Le Colonel Epenge gagne son procès contre les “combattants”

4/07/2013
4/07/2013

Un responsable du M23, le colonel Epenge, se voyait menacé, à Paris, par des militants congolais qui se qualifient eux-mêmes de “combattants”. Ayant échappé, en décembre 2012, à une intimidation lourde où ceux-ci tentaient de forcer la porte de son domicile, il a réussi à faire condamner son principal agresseur devant le Tribunal de Bobigny.

Le mercredi 3 juillet 2013, devant la 12e chambre correctionnelle du Tribunal de Bobigny, s’est tenu un procès opposant le colonel Jean-Paul Epenge, membre du M23, aux “combattants”, ainsi que se désignent eux-mêmes des militants radicaux de la communauté congolaise de Paris.

Les faits : le 23 novembre 2012, un groupe des “combattants congolais”, "voyous et bandits", selon les termes du Président de la cour, se sont présentés, à 6 heures du matin, au domicile du colonel Jean-Paul Epenge, "pour lui faire la peau", disaient-ils, car en étant membre du M23, ce dernier défendait la cause des Tutsi et, par ricochet, le Rwanda, qui est diabolisé par la mouvance dite “des combattants”.

Le volet du dossier pris en compte pour ce procès était la procédure concernant monsieur Kadisha Katutu Papy. Le Procureur de la République reproche à ce “combattant” d’avoir le 23 novembre 2012 sur le territoire français, et depuis temps non couvert par la prescription, communiqué ou divulgué une fausse information dans le but de faire croire à un sinistre et de nature à provoquer l’intervention inutile des secours, en l’espèce, en appelant les fonctionnaires de police puis les sapeurs pompiers et en leur faisant croire qu’une personne ne repondait pas aux appels à l’interieur d’un appartement dans le seul but de leur faire ouvrir la porte dudit appartement. Faits réprimés par l’article 332-14, article 322-15 1,2,3,5,6 du Code Pénal.

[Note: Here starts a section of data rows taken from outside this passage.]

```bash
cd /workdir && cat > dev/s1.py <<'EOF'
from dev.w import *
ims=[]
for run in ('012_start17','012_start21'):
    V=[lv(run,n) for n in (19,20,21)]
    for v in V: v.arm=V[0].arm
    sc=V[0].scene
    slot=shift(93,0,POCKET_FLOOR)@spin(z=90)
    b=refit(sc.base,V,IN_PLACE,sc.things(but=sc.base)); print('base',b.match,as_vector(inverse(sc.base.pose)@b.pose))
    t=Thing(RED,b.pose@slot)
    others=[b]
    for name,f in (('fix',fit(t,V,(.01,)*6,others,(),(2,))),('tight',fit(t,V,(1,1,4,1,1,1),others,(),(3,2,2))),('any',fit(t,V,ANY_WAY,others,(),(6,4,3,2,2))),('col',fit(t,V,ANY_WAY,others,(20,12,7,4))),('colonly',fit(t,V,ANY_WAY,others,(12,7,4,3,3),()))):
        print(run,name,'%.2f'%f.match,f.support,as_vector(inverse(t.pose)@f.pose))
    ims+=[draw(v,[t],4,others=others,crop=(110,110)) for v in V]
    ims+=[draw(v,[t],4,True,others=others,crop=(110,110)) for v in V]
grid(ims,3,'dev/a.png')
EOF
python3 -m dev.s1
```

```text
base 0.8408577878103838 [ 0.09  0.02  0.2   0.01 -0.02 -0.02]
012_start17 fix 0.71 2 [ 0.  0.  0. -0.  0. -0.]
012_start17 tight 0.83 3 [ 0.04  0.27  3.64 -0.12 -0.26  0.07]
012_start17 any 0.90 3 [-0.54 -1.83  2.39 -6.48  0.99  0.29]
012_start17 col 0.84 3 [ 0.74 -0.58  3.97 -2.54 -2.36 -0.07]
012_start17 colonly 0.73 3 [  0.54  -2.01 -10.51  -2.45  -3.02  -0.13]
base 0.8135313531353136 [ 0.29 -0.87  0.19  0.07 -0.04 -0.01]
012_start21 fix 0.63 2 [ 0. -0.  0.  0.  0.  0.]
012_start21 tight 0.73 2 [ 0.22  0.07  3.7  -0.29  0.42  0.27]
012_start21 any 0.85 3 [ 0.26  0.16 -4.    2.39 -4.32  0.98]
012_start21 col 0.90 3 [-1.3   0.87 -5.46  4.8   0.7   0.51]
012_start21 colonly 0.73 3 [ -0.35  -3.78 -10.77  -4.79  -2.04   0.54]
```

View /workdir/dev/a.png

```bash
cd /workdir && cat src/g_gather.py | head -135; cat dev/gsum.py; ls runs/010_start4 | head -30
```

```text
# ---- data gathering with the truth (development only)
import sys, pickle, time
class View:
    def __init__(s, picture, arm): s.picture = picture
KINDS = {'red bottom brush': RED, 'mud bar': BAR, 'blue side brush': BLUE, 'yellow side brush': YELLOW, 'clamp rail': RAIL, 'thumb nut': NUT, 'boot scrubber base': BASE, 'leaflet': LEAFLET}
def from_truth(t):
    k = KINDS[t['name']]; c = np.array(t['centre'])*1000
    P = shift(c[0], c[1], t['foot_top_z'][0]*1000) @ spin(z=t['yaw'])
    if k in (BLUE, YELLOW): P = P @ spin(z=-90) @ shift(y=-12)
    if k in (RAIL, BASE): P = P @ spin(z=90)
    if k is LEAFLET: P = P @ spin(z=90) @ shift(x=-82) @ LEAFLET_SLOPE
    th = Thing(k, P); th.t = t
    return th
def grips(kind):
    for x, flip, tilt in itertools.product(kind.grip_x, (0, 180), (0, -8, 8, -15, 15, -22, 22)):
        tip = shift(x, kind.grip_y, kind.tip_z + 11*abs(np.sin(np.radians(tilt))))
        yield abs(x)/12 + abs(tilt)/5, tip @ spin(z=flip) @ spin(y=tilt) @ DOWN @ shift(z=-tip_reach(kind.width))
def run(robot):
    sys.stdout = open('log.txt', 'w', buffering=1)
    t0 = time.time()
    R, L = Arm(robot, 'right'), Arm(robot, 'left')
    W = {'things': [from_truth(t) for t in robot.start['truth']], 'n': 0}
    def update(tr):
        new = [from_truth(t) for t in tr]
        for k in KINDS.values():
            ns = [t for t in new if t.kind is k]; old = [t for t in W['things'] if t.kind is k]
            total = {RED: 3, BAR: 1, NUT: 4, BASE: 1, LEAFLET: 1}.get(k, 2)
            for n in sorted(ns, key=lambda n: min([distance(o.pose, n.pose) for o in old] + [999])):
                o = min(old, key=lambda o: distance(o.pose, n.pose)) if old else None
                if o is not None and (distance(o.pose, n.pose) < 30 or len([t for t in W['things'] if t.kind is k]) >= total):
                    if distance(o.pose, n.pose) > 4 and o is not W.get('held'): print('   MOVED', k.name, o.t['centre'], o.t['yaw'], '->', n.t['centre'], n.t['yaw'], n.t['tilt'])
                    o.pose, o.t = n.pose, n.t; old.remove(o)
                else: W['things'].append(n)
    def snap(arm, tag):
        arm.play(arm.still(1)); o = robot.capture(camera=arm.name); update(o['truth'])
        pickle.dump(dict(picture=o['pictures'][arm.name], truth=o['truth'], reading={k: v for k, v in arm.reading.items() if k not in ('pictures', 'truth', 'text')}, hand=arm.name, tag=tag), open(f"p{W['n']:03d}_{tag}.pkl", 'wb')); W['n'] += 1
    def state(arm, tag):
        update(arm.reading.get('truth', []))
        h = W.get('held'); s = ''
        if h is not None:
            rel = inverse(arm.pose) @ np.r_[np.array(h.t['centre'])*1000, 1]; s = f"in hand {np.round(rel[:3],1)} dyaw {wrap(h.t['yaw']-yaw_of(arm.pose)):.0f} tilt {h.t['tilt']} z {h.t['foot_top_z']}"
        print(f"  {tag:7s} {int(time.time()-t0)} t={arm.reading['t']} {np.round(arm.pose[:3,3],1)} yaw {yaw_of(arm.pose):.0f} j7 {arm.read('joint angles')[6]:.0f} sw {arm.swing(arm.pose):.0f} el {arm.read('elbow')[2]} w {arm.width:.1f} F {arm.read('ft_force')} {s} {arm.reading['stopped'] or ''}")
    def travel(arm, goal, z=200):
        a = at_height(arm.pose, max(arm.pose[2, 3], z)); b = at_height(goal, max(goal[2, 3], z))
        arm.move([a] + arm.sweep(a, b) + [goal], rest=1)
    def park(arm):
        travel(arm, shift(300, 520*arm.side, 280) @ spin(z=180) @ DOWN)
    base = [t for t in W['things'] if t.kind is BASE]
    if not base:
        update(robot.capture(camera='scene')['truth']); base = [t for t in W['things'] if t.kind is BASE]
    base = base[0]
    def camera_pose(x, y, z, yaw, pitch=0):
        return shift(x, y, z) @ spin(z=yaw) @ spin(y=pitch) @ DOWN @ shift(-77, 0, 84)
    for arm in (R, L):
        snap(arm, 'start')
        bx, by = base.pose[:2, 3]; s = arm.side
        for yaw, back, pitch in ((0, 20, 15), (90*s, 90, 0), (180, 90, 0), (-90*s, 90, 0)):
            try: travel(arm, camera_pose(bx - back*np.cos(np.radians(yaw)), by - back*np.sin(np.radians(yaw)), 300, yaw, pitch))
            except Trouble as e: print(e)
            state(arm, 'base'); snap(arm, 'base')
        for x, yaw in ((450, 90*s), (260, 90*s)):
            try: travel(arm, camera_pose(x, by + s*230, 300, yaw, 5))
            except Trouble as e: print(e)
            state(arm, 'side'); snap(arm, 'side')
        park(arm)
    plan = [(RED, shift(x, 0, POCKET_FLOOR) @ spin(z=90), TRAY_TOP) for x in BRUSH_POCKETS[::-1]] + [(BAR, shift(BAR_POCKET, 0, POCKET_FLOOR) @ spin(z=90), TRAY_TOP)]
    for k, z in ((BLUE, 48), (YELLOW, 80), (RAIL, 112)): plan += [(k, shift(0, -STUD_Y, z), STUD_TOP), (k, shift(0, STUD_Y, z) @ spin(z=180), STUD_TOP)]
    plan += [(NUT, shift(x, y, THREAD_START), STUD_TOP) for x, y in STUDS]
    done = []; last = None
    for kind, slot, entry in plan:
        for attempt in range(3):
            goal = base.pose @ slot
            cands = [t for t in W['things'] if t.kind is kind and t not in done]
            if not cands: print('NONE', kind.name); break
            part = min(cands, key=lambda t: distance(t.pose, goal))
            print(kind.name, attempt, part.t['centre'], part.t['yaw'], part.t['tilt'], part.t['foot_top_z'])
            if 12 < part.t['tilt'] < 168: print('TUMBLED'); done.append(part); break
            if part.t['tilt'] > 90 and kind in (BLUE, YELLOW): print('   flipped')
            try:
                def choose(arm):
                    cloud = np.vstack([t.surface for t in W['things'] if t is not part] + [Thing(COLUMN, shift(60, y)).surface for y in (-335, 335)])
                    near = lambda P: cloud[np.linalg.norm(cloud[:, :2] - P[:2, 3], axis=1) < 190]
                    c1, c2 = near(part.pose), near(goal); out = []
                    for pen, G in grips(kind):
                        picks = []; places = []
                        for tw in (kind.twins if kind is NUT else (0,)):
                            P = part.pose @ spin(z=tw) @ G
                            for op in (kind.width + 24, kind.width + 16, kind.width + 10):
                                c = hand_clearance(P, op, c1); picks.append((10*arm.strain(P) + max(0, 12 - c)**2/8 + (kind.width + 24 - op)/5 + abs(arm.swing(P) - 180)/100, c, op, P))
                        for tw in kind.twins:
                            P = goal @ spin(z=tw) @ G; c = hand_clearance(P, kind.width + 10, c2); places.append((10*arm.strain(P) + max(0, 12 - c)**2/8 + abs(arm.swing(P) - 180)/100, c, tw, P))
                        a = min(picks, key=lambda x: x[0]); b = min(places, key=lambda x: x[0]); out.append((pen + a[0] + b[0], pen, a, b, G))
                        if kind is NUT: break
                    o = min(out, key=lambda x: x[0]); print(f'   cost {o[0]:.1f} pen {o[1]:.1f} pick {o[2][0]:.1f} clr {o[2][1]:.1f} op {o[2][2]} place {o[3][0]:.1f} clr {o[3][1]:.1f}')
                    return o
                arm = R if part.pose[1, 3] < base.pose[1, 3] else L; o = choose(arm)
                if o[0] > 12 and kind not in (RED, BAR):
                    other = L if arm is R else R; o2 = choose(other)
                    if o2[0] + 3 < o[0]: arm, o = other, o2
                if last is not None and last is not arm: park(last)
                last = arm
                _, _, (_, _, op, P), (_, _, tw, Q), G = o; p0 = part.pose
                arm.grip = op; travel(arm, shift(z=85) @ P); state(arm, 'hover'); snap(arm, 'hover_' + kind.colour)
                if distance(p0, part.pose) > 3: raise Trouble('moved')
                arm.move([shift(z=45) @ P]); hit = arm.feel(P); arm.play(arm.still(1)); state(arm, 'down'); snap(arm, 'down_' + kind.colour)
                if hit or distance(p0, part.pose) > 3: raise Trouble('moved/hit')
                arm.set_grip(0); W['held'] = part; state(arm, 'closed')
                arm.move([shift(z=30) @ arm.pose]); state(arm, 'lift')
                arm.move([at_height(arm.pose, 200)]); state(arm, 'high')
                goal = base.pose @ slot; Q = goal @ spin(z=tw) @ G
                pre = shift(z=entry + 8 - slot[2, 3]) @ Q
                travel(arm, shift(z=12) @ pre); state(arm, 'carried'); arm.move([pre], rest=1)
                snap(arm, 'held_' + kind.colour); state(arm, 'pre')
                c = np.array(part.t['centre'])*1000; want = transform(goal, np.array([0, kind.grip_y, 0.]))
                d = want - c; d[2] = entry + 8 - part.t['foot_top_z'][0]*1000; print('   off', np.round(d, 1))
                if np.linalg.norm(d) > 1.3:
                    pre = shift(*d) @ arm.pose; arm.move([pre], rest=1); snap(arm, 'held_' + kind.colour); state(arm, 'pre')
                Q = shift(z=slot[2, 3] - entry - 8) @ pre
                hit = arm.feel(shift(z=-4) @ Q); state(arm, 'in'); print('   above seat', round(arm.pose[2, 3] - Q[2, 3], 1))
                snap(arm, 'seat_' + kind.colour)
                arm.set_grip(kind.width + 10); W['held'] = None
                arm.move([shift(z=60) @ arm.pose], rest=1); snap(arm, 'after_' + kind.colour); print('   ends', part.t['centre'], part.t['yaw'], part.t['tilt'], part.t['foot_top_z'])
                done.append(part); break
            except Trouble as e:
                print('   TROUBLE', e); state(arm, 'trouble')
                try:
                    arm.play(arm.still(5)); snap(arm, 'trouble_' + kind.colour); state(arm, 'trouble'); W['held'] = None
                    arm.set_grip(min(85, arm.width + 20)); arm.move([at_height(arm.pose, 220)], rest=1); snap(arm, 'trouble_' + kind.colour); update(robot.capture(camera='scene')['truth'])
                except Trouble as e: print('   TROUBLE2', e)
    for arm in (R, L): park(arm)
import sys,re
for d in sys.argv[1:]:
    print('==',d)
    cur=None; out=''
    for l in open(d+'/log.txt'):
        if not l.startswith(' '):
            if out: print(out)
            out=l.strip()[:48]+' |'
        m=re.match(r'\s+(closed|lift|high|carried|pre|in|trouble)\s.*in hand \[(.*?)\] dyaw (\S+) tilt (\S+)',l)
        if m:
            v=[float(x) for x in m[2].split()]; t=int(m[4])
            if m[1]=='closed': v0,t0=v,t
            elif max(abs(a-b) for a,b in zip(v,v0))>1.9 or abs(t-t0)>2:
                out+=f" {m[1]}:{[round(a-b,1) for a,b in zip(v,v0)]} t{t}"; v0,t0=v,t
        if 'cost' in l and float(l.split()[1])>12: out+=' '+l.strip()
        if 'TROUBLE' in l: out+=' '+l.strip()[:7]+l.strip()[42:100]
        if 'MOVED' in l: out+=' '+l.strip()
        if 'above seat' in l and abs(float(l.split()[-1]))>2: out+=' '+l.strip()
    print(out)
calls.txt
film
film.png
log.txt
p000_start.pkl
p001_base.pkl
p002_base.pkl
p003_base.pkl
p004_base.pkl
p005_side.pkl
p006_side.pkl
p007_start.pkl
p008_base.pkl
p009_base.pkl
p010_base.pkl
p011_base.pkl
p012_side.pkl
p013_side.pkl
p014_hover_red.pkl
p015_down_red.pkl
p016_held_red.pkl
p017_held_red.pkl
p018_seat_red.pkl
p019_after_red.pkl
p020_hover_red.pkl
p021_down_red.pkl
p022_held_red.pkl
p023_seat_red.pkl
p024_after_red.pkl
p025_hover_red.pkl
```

Le prévenu Kadisha Katutu Papy, extrait de la prison de Fresnes, où il purgeait déjà une peine de cinq mois fermes pour d’autres infractions, s’est retrouvé seul dans le box des accusés ; tandis que les sympathisants de la cause que défend le Colonel Epenge, qui dans cette affaire était défendu par Maître Amandine Sbidian, du cabinet de Laure Heinich-Luijer, étaient venus nombreux le soutenir.

Après les plaidoyers de Maître Amandine Sbidian, la Procureure de la République a insisté sur la gravité des faits reprochés au prévenu. Le prévenu a reconnu les faits et a demandé pardon au Colonel Epenge et à sa famille. Le Président du Tribunal a condamné Kadisha Katutu Papy à six mois de prison ferme, et à verser au Colonel Epenge la somme de 2500 euros pour préjudice moral.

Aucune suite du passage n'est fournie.